En San Francisco de Macorís no solo murió un hombre. Murió una forma de entender el progreso.
Don Héctor José Rizek Llabaly, conocido como el "Mecenas del Cacao" y una de las figuras más emblemáticas del sector agroindustrial dominicano, falleció el sábado 28 de marzo de 2026 a los 95 años por complicaciones de salud.
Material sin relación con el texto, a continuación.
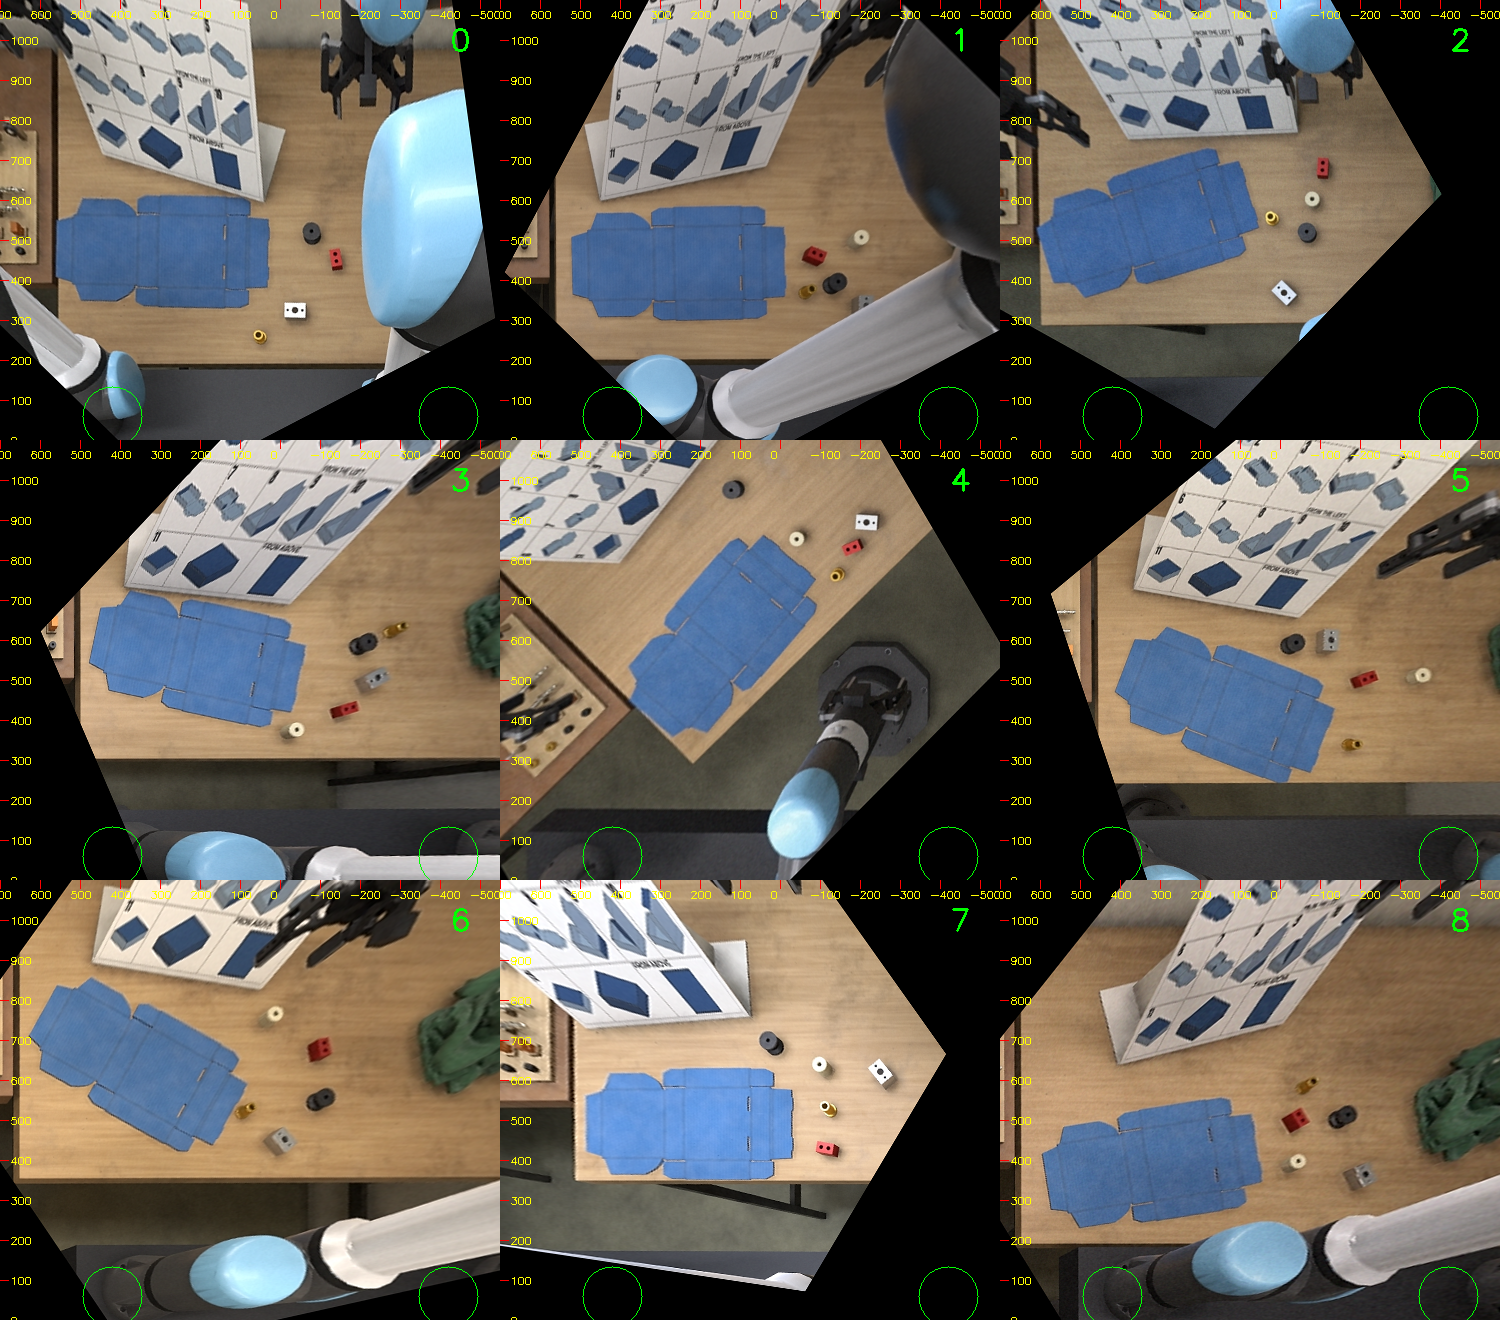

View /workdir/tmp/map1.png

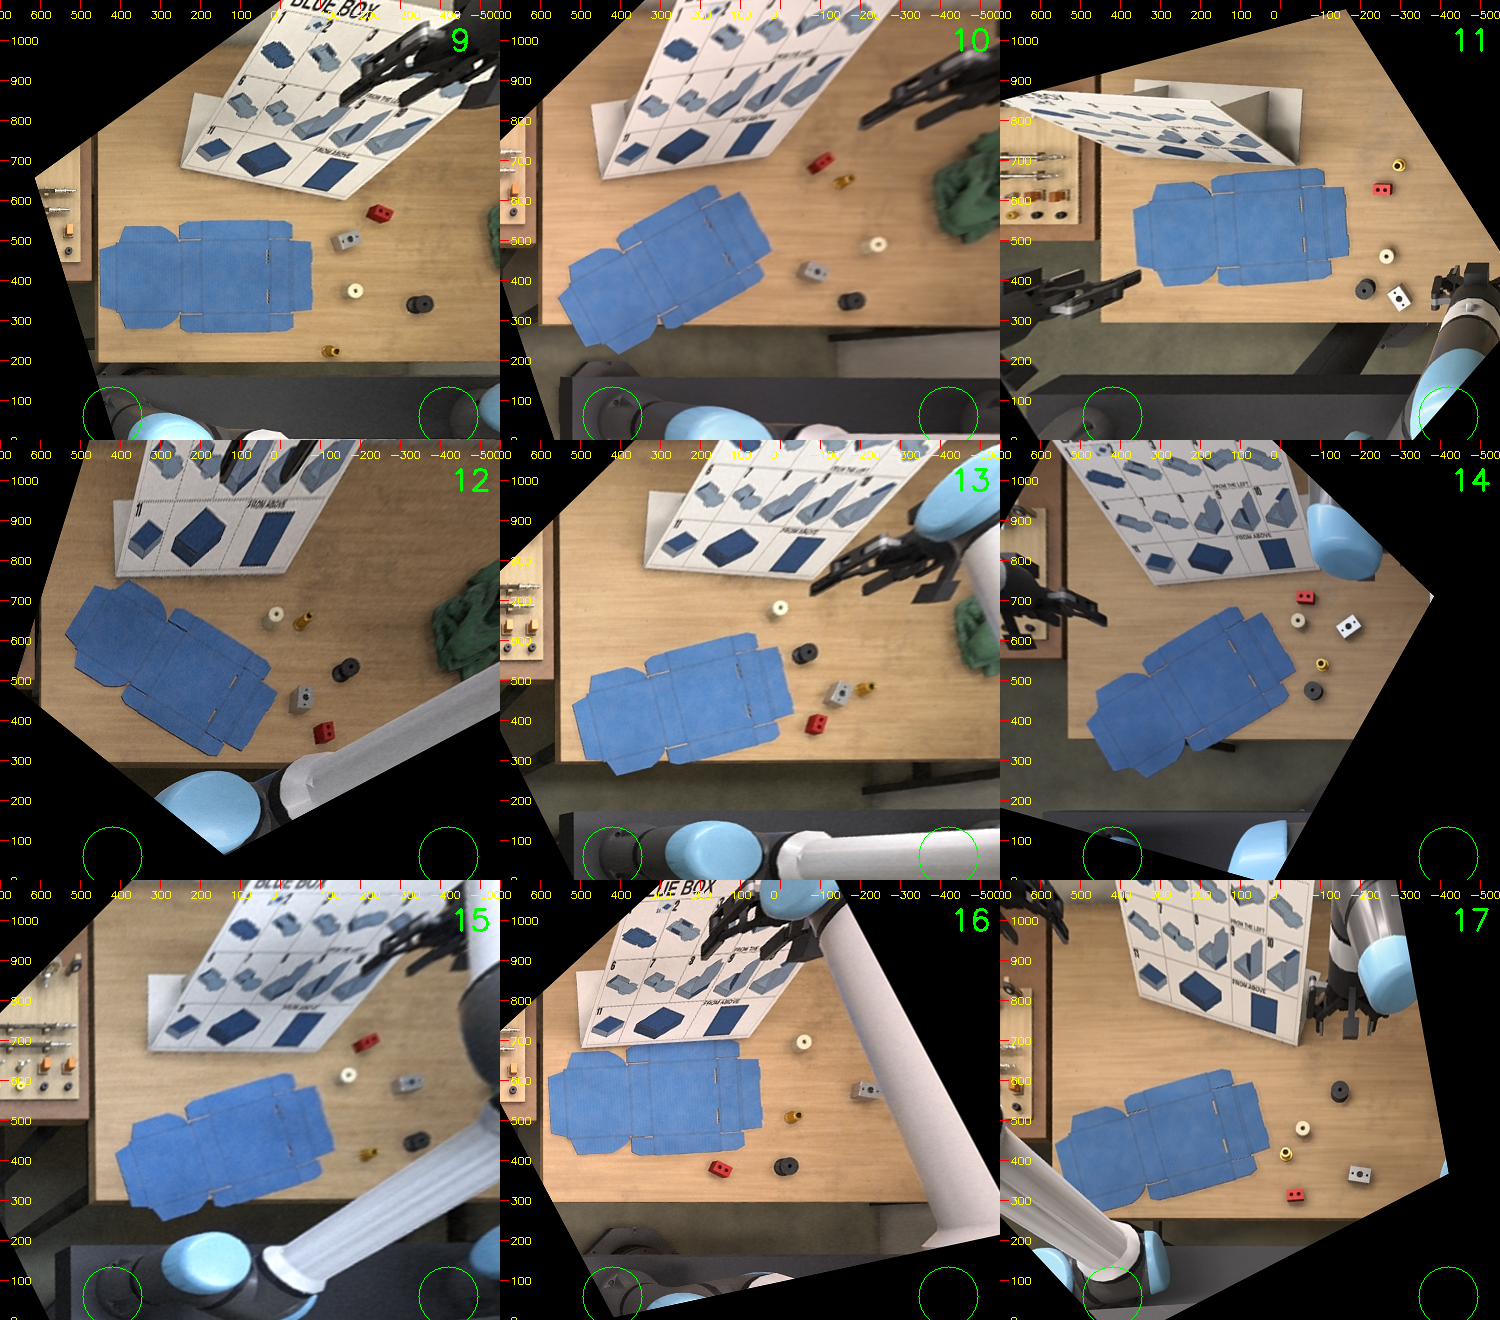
Su partida dejó en duelo a toda una región que lo reconoce como el hombre que llevó el nombre del Nordeste a los mercados más exigentes del mundo.
Nacido el 3 de marzo de 1931 en la Ciudad del Jaya, hijo de los inmigrantes palestinos Nazario Rizek Rizek y Badia Llavabaly de Rizek, don Héctor dedicó más de seis décadas al cultivo, procesamiento y exportación de cacao al frente de Rizek Cacao (Nazario Rizek C. por A.), consolidando uno de los grupos exportadores más importantes de la República Dominicana.
Un puente entre el campo y el mundo
En los campos de Duarte, Hermanas Mirabal y María Trinidad Sánchez, el cacao no es solo cultivo: es identidad. Y durante décadas, ese producto encontró en Rizek a su principal traductor.
Él tomó un fruto local y lo convirtió en lenguaje global. Bajo su liderazgo, el cacao dominicano dejó de ser materia prima anónima para convertirse en un producto de cacao fino y orgánico, altamente valorado en los mercados de Europa y Norteamérica. Como destacó EDUCA al lamentar su fallecimiento, su compromiso trascendió lo empresarial y alcanzó la educación y el desarrollo social.
Pero lo verdaderamente singular no fue la exportación. Fue el orgullo. Antes de él, el cacao era trabajo. Después de él, fue prestigio.
Un duelo que desborda lo institucional
Desde el lunes, las banderas nacional y municipal ondean a media asta en San Francisco de Macorís. El alcalde Alex Díaz Paulino declaró tres días de duelo municipal y definió a don Héctor como "un hombre visionario, emprendedor y comprometido con el desarrollo económico y social" de la ciudad y del país.
Las principales organizaciones de la región han emitido declaraciones por separado expresando su pesar: la Unión de Empresarios y Comerciantes del Nordeste, la Cámara de Comercio y Producción de la Provincia Duarte, el Grupo Médico Unido y Centro Médico Siglo XXI, la Asociación de Cronistas Deportivos de la provincia y el Consejo Regional de Desarrollo, entre otras.
El senador por la provincia Duarte, Franklin Romero, lo describió como "un gran ser humano: visionario, emprendedor y de gran compromiso social", y afirmó que "su dedicación y legado seguirán inspirando a futuras generaciones".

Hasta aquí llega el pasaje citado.